Folha de S Paulo
As eleições palestinas assinalaram o encerramento de um ciclo histórico. A direção do Fatah, o partido dirigente da OLP construído por Iasser Arafat, sofreu uma dupla derrota. Externamente, o Hamas emergiu como força política decisiva, contestando os fundamentos do programa do nacionalismo palestino. Internamente, a facção de Marwan Barghouti, o líder das intifadas preso em Israel, evidenciou que tem o apoio popular do qual carece Abu Mazen, o presidente da Autoridade Palestina e sucessor de Arafat.
Abu Mazen, agora, só existe como projeção fantasmagórica das relações entre Israel, os EUA e a Autoridade Palestina. Ele é o único interlocutor admitido por Israel e pelos EUA, mas não representa a vontade dos palestinos. Essa equação, aparentemente insolúvel, condena a região à continuidade da violência e, no limite, ameaça implodir a OLP. O fundamentalismo e o jihadismo tendem a preencher o vácuo político.
Os Acordos de Oslo, de 1993, foram costurados à luz do paradigma de que a solução da questão palestina seria a chave para a estabilização geopolítica do Oriente Médio. A paz com Israel e a construção de um Estado palestino viável e democrático funcionaram como antídoto contra o terror jihadista em toda a região e estabeleceriam um novo modelo político para as sociedades árabes. Os grupos fundamentalistas se veriam privados da bandeira de arregimentação proporcionada pelo sofrimento palestino. As ditaduras teocráticas, como a monarquia saudita, e os regimes autoritários seculares, como os do Egito e da Síria, seriam confrontados com o exemplo de uma democracia árabe.

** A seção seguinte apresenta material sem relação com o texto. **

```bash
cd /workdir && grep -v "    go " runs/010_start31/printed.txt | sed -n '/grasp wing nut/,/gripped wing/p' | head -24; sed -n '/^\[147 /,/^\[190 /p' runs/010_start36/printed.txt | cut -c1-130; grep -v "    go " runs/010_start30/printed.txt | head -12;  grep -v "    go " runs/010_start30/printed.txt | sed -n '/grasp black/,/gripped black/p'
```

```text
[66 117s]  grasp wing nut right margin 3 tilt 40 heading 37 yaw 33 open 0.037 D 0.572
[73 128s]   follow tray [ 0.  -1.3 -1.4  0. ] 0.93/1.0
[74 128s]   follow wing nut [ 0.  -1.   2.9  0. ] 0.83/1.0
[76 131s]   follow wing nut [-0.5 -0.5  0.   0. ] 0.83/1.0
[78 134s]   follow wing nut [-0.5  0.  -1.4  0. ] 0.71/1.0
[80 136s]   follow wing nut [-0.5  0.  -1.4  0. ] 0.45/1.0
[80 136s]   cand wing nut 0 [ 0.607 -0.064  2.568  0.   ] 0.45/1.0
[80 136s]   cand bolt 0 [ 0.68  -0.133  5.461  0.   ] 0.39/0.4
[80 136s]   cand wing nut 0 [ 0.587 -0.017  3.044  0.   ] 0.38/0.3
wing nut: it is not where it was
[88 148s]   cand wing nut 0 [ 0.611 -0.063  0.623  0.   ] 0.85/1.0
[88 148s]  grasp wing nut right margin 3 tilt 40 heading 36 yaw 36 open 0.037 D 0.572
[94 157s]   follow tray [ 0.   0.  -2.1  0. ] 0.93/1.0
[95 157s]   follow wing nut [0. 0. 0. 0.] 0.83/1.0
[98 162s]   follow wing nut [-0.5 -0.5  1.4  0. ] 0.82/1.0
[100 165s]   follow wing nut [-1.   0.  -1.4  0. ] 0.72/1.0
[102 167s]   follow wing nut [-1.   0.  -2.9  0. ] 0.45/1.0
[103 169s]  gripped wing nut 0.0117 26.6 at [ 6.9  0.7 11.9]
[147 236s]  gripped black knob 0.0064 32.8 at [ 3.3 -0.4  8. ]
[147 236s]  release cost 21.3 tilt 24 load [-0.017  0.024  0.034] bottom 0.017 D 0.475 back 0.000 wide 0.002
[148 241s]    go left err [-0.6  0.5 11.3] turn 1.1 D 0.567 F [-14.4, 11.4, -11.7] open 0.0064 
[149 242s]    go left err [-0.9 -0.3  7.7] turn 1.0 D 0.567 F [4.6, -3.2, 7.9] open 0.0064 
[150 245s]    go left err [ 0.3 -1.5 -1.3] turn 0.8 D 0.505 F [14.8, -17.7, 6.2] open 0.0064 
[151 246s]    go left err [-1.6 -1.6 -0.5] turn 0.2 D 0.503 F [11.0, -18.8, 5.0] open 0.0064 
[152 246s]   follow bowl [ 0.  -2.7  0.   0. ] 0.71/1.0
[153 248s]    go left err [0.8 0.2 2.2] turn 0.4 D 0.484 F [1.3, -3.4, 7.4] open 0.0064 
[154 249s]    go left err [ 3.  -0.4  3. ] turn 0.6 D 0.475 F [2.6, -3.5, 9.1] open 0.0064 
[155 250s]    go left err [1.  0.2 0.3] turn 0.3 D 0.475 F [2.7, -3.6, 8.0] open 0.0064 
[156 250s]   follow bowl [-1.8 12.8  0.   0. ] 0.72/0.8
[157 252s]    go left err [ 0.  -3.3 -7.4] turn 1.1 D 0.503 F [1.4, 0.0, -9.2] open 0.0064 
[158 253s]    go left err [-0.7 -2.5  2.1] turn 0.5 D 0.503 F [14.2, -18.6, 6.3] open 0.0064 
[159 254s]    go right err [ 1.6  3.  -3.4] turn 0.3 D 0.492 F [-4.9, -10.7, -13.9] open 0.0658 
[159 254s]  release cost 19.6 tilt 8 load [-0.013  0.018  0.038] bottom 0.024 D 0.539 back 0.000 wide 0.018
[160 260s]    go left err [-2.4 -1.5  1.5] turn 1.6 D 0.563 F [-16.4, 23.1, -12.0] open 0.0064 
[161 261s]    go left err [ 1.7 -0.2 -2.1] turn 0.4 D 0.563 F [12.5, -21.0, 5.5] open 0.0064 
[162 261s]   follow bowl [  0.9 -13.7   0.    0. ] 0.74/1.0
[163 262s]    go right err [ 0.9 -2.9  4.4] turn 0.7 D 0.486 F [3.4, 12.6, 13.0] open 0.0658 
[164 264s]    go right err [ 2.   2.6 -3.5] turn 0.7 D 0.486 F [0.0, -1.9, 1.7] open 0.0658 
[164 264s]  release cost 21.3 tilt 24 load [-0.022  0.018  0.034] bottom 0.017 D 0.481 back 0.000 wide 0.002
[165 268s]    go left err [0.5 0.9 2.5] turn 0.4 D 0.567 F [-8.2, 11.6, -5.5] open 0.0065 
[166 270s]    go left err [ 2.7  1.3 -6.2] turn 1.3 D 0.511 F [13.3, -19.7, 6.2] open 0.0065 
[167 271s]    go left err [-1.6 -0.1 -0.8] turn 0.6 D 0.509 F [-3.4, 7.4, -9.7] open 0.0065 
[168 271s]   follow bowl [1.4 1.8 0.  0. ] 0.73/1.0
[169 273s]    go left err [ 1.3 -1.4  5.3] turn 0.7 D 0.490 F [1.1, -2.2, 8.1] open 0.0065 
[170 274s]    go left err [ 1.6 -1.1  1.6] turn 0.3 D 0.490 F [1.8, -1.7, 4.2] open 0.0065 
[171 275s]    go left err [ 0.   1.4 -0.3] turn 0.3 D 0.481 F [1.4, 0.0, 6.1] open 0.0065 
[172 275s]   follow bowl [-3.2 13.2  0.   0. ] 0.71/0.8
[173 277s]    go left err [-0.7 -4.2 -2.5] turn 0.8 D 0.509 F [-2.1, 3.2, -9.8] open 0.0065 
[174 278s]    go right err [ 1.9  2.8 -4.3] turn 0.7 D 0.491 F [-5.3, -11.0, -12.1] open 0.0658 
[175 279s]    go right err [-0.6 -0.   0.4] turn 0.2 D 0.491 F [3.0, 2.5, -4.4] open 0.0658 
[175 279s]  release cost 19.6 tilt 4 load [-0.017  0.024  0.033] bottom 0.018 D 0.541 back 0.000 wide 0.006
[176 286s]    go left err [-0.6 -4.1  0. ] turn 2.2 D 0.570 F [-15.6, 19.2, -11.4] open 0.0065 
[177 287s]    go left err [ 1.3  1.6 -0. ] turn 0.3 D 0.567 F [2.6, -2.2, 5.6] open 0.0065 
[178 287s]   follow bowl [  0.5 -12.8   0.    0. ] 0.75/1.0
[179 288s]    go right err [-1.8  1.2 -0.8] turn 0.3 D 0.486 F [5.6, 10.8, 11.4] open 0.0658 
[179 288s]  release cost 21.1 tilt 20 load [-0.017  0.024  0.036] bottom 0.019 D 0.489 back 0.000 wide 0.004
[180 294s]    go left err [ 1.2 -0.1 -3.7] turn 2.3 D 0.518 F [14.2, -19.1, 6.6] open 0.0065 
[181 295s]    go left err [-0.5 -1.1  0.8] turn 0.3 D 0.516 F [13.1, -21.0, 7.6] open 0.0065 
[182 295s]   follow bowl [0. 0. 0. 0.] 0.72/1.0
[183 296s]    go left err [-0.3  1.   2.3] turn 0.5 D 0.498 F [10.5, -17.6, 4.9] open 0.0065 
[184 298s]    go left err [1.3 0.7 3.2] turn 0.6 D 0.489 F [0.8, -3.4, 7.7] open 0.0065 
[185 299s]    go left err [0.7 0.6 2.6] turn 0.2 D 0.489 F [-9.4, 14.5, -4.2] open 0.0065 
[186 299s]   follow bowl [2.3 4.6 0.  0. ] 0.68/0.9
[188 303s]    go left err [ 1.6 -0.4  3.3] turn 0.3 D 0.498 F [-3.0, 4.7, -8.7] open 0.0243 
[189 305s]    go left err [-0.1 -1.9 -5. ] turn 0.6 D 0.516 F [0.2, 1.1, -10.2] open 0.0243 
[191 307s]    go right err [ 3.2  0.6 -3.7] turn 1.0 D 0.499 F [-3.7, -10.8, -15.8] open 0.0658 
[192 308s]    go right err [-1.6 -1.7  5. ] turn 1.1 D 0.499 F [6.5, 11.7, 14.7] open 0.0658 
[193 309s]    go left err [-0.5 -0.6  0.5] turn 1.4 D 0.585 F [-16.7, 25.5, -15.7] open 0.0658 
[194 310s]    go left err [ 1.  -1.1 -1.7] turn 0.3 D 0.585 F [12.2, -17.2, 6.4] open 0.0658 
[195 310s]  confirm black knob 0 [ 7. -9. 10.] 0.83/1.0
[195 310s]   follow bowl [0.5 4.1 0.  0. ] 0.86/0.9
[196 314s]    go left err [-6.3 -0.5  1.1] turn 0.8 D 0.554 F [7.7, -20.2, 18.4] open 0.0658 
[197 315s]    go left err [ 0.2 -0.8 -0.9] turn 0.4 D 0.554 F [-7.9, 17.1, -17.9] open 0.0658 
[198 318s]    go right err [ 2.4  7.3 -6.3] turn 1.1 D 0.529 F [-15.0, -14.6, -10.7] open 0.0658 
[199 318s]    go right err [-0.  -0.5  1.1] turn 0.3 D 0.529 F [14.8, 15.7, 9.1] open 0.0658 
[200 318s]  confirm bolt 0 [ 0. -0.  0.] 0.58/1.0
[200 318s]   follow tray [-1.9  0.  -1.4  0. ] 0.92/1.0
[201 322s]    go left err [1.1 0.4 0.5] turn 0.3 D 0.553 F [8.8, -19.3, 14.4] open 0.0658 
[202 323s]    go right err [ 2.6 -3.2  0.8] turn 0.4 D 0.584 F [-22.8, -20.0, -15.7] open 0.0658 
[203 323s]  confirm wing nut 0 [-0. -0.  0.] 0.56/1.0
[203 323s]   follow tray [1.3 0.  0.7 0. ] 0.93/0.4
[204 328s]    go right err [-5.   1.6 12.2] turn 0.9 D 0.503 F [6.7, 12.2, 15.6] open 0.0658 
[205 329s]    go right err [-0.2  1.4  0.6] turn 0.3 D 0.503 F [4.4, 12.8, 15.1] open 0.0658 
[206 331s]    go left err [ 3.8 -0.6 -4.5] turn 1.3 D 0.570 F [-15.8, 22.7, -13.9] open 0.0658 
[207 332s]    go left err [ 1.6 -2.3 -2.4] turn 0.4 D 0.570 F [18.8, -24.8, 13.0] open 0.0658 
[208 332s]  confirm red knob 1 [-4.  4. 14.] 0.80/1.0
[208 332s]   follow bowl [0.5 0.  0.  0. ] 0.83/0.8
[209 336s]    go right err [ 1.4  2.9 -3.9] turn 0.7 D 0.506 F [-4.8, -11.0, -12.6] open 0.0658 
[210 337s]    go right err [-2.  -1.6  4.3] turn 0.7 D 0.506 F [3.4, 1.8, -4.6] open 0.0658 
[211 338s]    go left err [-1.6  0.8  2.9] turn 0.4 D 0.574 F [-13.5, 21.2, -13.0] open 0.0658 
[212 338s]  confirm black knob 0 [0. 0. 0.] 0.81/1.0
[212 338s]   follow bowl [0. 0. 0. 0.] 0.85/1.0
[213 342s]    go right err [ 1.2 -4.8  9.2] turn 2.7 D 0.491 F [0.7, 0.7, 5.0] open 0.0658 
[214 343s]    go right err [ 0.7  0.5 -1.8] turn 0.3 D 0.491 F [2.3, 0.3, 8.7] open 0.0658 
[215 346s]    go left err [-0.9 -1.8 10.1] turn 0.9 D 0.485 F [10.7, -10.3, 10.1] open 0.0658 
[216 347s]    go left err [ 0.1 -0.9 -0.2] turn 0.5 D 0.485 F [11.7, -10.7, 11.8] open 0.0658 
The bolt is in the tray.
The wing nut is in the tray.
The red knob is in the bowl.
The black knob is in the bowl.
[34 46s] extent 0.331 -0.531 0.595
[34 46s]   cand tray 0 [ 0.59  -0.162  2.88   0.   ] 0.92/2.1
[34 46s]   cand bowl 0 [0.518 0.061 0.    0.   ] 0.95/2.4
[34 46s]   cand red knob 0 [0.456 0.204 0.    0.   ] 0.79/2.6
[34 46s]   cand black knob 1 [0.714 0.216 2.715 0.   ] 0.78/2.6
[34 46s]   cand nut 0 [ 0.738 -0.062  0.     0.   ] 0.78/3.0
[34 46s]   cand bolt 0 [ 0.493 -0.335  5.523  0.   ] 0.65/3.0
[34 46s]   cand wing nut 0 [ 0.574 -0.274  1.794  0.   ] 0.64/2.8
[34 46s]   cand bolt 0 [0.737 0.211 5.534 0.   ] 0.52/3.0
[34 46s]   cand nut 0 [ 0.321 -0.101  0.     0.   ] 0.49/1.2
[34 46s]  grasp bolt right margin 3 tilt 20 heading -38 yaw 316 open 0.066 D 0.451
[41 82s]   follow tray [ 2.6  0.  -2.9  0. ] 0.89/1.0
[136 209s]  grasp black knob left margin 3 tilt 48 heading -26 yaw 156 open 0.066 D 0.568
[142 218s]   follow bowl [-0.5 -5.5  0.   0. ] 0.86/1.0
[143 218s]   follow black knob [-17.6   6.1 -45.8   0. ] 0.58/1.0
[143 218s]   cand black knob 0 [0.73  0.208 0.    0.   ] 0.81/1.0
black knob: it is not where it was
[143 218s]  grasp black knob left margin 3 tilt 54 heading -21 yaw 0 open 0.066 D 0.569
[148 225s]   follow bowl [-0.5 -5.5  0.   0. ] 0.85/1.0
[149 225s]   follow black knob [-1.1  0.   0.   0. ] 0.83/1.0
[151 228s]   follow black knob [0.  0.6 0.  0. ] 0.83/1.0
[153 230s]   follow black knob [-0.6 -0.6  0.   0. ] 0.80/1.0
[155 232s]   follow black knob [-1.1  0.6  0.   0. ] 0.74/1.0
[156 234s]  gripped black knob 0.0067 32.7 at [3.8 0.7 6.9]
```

O paradigma sobreviveu à erosão do crônico impasse do processo de paz, mas não resistiu ao fogo concentrado da Doutrina Bush. Depois de 11 de setembro de 2001, os EUA promoveram uma inversão conceitual, passando a afirmar que a estabilização do Oriente Médio é que seria a chave para a solução da questão palestina. A invasão do Iraque e a ofensiva destinada a derrubar o regime da Síria foram apresentadas como elementos de um programa redentor, de difusão da liberdade no mundo muçulmano. Em Israel, o governo de Ariel Sharon extraiu o máximo proveito dessa estratégia, convertendo-a em justificativa para a sua política de interrupção das negociações de paz e definição unilateral de fronteiras.
Sob a Doutrina Bush, o Oriente Médio conhece a crise do nacionalismo árabe e a expansão do fundamentalismo. O Iraque oscila entre a guerra civil e a teocracia xiita. O Irã renuncia às reformas e embarca numa aventura nuclear. Os palestinos votam em massa no movimento islâmico que prega a destruição de Israel. As sementes do "choque de civilizações", regadas pela política de Washington, germinam como árvores de ódio.
Abu Mazen proclamou que as eleições palestinas abririam caminho para a aplicação do princípio de "um governo, uma lei, uma arma". Mas os EUA e Israel declararam que não sentarão para negociar com um governo palestino integrado por ministros do Hamas. A trágica ironia é que esse governo, se vier a se constituir, será o fruto do único processo eleitoral relativamente democrático no Oriente Médio árabe. Por isso, cedo ou tarde, os fatos confirmarão as palavras de Sami Abou Zohri, porta-voz do Hamas: "Os ocidentais não terão escolha a não ser nos aceitar".